John Orr was born in Londonderry in 1748. Orphaned at age 5, he became the ward of Deacon Robert Walker, who became his guardian until Orr was 14.

Deacon Walker was a strict, but fair, disciplinarian, which Orr later said was precisely what he needed. “There was in me by nature, a reckless daring, an obstinacy and self-will,” he said.

After leaving Walker, Orr became a hired laborer. At about age 19, Orr moved with some friends to Maine, where they worked as carpenters. Some of the payment for the work was in “ardent spirits” a few times a day.

“At first, I took the spirits only to avoid singularity but I soon found my appetite increased and would catch myself looking up to the sun to see if eleven o’clock was drawing,” Orr wrote. Convinced that he was in danger of becoming “a drunkard,” he left Maine and returned to Bedford at 21. He and his brother owned a farm, and a few years later, Orr married, had several children and bought out his brother’s interest in the farm.

During the Revolutionary War, he received a Lieutenant’s commission, serving under Gen. John Stark at the Battle of Bennington. He was shot in the knee and lay in the field for several hours until he was dragged by his hands, the battle still raging around him, to a field hospital. The injury left him handicapped for life, “with a running sore” on his leg.
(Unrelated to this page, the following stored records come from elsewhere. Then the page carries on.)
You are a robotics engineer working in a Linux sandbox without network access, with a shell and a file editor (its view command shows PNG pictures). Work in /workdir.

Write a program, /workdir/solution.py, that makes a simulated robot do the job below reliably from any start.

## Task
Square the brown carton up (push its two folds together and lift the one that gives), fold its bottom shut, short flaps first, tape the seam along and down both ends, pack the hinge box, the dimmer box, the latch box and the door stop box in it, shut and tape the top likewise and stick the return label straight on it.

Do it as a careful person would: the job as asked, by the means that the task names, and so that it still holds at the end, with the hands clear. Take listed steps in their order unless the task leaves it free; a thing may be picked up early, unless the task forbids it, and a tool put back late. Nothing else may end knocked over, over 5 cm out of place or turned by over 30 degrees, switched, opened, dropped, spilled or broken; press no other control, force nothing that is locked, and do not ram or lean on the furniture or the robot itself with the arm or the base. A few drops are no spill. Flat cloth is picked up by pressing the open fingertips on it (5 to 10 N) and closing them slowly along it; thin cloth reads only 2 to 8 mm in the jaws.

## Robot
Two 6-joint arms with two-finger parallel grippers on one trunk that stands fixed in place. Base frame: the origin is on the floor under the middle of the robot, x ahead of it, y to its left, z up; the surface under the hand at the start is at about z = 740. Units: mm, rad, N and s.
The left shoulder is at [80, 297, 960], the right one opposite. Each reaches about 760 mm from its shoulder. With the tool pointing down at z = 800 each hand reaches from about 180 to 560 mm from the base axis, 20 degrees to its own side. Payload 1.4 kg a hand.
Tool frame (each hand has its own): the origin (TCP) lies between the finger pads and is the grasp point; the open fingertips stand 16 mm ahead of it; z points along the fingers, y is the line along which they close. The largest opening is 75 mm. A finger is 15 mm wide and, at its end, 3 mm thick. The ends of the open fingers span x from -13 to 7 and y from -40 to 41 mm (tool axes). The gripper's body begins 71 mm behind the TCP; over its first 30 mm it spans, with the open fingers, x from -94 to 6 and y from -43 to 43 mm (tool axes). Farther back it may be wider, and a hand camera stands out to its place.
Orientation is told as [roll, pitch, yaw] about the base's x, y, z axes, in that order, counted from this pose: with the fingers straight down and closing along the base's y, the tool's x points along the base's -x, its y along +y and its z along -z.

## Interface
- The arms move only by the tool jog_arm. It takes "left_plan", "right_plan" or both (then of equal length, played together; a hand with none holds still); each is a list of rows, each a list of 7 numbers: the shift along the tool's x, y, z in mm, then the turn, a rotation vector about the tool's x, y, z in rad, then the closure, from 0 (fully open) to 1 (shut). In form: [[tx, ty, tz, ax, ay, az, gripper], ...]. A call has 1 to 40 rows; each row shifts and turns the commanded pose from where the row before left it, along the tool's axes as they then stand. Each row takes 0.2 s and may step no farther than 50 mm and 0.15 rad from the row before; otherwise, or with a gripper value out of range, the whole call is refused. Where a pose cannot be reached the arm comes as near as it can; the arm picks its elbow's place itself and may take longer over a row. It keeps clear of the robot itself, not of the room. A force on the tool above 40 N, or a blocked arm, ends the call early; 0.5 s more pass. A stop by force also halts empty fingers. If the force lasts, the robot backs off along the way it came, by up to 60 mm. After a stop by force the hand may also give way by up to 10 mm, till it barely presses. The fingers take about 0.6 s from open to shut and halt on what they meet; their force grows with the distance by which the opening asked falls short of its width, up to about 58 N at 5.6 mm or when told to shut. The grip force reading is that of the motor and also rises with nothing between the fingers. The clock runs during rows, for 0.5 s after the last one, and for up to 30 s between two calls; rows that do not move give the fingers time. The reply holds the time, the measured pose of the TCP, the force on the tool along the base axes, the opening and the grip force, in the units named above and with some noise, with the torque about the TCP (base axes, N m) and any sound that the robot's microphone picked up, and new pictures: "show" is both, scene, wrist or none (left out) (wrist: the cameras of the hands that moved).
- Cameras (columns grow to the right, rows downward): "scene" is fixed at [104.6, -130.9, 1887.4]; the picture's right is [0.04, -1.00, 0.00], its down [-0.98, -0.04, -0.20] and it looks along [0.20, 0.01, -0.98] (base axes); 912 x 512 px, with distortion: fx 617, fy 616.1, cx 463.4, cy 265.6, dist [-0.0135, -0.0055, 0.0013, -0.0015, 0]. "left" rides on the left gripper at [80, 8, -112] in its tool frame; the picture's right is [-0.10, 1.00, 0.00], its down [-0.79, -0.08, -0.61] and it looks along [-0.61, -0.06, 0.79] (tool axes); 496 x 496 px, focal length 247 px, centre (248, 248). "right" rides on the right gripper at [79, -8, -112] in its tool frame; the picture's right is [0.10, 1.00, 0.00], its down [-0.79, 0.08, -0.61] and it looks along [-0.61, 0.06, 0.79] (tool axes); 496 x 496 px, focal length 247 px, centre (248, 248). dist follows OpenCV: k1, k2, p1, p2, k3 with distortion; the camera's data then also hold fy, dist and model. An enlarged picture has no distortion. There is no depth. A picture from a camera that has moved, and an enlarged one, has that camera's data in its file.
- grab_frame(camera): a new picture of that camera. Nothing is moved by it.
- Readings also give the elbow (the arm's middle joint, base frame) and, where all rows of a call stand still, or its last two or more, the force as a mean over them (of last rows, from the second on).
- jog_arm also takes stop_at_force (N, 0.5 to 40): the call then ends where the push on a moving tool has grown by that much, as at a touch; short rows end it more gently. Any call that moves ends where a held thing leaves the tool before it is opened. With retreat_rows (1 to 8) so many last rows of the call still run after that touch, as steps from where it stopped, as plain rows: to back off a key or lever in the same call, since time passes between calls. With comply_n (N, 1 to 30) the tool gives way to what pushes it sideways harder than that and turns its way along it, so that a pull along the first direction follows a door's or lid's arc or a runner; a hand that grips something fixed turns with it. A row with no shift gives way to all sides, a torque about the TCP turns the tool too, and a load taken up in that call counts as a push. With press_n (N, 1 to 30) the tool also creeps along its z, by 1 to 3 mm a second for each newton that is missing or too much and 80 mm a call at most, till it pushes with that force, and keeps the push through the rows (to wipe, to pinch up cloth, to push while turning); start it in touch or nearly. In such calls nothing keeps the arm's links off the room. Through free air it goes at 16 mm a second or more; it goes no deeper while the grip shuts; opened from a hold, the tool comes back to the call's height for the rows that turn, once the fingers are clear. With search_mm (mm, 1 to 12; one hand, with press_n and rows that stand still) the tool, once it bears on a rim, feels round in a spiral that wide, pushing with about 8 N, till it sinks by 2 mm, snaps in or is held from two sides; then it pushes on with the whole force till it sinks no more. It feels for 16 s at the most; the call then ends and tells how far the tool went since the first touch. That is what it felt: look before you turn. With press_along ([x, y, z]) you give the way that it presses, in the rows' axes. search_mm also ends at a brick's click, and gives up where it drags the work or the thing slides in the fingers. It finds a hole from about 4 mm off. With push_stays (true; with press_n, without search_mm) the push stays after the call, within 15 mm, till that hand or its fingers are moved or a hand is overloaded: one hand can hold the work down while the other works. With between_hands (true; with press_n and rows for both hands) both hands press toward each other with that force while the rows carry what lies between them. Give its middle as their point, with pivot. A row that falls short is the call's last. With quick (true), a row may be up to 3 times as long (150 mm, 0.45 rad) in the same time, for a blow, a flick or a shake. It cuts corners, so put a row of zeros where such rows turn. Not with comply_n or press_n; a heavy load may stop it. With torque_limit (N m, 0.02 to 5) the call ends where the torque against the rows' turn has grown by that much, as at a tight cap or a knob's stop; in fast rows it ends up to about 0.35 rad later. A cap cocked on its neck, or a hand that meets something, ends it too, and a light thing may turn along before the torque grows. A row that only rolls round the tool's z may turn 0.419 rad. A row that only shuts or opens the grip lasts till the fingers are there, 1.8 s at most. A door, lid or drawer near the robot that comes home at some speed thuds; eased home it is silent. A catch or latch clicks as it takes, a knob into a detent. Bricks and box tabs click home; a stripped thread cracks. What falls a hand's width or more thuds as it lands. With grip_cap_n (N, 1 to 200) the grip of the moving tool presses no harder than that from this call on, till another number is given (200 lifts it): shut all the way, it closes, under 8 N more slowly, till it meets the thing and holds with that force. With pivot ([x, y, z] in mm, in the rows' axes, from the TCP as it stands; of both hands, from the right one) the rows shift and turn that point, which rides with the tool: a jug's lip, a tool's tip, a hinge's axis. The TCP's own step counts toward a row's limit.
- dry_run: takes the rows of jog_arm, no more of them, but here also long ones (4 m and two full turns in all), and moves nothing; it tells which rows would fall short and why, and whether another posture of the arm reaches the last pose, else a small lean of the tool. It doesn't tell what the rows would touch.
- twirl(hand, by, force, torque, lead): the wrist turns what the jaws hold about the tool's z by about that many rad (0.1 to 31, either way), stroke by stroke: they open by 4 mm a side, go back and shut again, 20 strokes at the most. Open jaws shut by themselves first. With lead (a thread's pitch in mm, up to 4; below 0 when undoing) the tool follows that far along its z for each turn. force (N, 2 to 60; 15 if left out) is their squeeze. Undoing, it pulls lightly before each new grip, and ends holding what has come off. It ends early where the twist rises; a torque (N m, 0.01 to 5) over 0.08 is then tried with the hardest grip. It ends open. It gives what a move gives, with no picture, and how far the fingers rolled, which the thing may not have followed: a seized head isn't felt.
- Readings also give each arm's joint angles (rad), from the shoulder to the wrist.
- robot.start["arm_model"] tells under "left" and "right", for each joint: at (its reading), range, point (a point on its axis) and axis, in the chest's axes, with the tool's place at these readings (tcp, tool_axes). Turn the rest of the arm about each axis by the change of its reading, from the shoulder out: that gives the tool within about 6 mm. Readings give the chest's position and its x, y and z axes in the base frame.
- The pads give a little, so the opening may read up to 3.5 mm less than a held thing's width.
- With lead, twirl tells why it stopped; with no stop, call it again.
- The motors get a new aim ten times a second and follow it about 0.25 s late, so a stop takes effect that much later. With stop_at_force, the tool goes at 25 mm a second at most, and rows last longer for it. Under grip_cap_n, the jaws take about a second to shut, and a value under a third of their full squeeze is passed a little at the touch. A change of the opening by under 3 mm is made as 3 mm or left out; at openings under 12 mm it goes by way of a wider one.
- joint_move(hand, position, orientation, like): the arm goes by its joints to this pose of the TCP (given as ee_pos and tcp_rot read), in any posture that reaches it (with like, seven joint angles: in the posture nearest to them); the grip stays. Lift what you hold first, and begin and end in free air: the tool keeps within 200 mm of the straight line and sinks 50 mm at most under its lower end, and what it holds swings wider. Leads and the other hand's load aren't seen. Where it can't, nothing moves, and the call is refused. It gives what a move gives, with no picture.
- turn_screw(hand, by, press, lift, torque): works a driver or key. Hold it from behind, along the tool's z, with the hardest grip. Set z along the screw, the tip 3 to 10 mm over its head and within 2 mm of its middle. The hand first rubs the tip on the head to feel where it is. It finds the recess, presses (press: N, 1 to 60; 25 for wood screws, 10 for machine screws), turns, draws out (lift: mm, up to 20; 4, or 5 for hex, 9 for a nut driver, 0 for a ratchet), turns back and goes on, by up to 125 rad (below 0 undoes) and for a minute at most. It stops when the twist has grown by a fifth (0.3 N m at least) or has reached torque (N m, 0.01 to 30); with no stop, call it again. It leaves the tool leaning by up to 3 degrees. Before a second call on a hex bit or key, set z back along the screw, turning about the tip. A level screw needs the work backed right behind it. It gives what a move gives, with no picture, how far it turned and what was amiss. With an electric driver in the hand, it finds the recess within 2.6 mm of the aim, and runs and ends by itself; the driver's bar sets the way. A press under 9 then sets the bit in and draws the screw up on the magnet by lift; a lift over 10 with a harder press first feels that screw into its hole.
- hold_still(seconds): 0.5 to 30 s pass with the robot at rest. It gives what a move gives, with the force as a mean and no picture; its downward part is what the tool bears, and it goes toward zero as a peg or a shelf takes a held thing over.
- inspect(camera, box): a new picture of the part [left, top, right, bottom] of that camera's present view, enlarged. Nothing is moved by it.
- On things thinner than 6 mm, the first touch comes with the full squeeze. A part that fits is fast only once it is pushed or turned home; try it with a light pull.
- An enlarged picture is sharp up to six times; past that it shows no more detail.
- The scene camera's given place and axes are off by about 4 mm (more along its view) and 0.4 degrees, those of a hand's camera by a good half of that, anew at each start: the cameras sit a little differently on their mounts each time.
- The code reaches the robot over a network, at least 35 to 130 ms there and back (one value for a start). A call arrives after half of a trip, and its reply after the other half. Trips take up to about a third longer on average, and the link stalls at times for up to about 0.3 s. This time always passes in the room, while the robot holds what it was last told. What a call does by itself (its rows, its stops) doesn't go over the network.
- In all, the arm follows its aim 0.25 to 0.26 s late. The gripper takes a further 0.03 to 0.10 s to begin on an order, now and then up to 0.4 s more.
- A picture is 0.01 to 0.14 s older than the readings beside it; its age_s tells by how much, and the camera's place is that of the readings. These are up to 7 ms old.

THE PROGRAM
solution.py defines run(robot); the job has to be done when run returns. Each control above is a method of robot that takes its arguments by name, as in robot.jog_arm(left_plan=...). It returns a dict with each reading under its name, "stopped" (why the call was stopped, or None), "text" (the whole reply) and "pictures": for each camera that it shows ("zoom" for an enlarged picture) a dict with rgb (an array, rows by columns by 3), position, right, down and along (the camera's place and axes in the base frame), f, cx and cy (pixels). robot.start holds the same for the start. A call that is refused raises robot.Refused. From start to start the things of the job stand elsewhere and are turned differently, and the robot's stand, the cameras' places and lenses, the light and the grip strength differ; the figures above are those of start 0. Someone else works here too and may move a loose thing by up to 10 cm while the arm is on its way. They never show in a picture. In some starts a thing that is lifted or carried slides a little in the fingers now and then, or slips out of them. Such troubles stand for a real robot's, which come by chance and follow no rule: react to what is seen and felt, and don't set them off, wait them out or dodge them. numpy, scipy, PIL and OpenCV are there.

After the war, his children ran the farm, and Orr became a man of public service. He served as representative and senator in the New Hampshire Legislature and held the office of Justice of the Peace, as well as church offices. Of his life, he wrote that he “enjoyed as much happiness as generally falls to the lot of humanity in this world of change.”

Orr died in December 1822 at the age of 74 and is buried in the Old Bedford Cemetery.